Speed limits: 8 in the city, 15 in the 'burbs, 20 in the country.  Seems pretty slow?  "This will give automobilists the advantage of running their vehicles at high speed in many localities in the immediate vicinity of the city where the limit is now eight miles an hour."  So, in 1903, 8 miles an hour is slow, 20 is "high speed."  I don't think people do 8 any more in parking lots, and 20?  That's school zone speed now!

This is also, from what I can tell, the origination of drivers' licenses in New York state: "Every person desiring to operate an automobile as mechanic, employe, or for hire, must within thirty days after the law takes effect file a statement with the Secretary of State, giving his name and address and also a description of the machine he is capable of operating, with a registration fee of $1.  In return he shall receive an operator's certificate, which he must always carry with him when operating an automobile."  Requirements?  Write your name, pay a dollar.  No mention of a driving test either written or practical, in an age when cars had no safety features whatsoever!  In this, the world has definitely changed since the early 1900's!
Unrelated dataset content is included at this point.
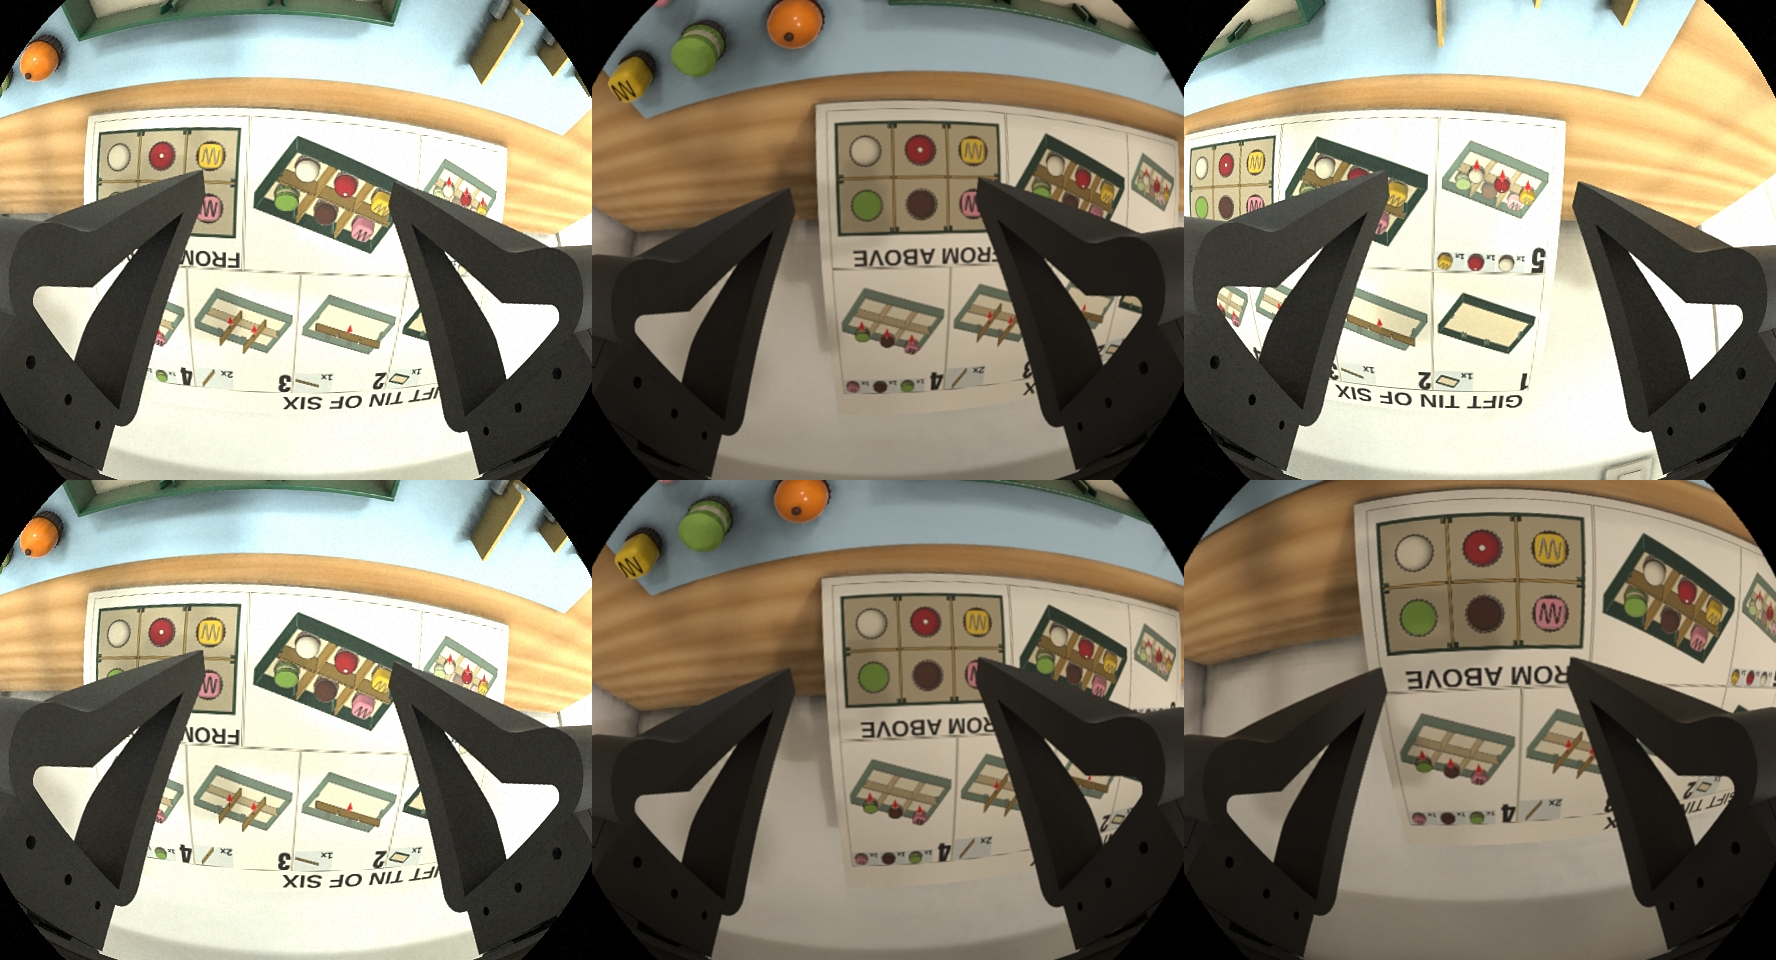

Percy Owen of the Automobile Club of America said, "In the section defining the penalties you find that these are not only for violation of this law, but for violations of ordinances or regulations which may have been passed by the authorities of townships or municipalities regarding the running of automobiles, of which one may be perfectly ignorant.  Say, for instance, in some little town there has been a collision between a fire engine and an automobile.  The first thing the Town Council will pass is an ordinance declaring it a misdemeanor for an automobile to cross the street where the engine house is situated without first stopping.  How are you going to know this if you pass through there for the first time in your life?  And if you have been convicted for two offenses equally trifling before, you are sent to jail as a common criminal."

Interestingly, we're still seeing echoes of that very same issue, all of 109 years later, with Chicago passing an ordinance against driving while talking on a handheld cellular telephone while it was still legal in the rest of Illinois.  Chicago is also a transportation hub situated between Indiana and Wisconsin, and is a tourist destination.  If a great number of people don't keep up with Chicago's traffic ordinances because they don't live there, how many people can be expected to keep up with, say, Richmond, Volo, Spring Grove, Lakemoor, Wauconda, Lake Zurich, Palatine, and all the ones I'm missing on U.S. Route 12 between 53 and the Wisconsin border?  Percy Owen was right about two things: we now have strict laws about yielding to emergency vehicles, and nobody can possibly keep up with all the local traffic ordinances driving from jurisdiction to jurisdiction in the age of the automobile.

Oh, and one other thing that hasn't changed in over a century: government's not the best at sharing information. "Deputy Police Commissioner Piper said last night that no information, to his knowledge, had been received at Police Headquarters regarding the law, and that therefore no steps had been taken to enforce it."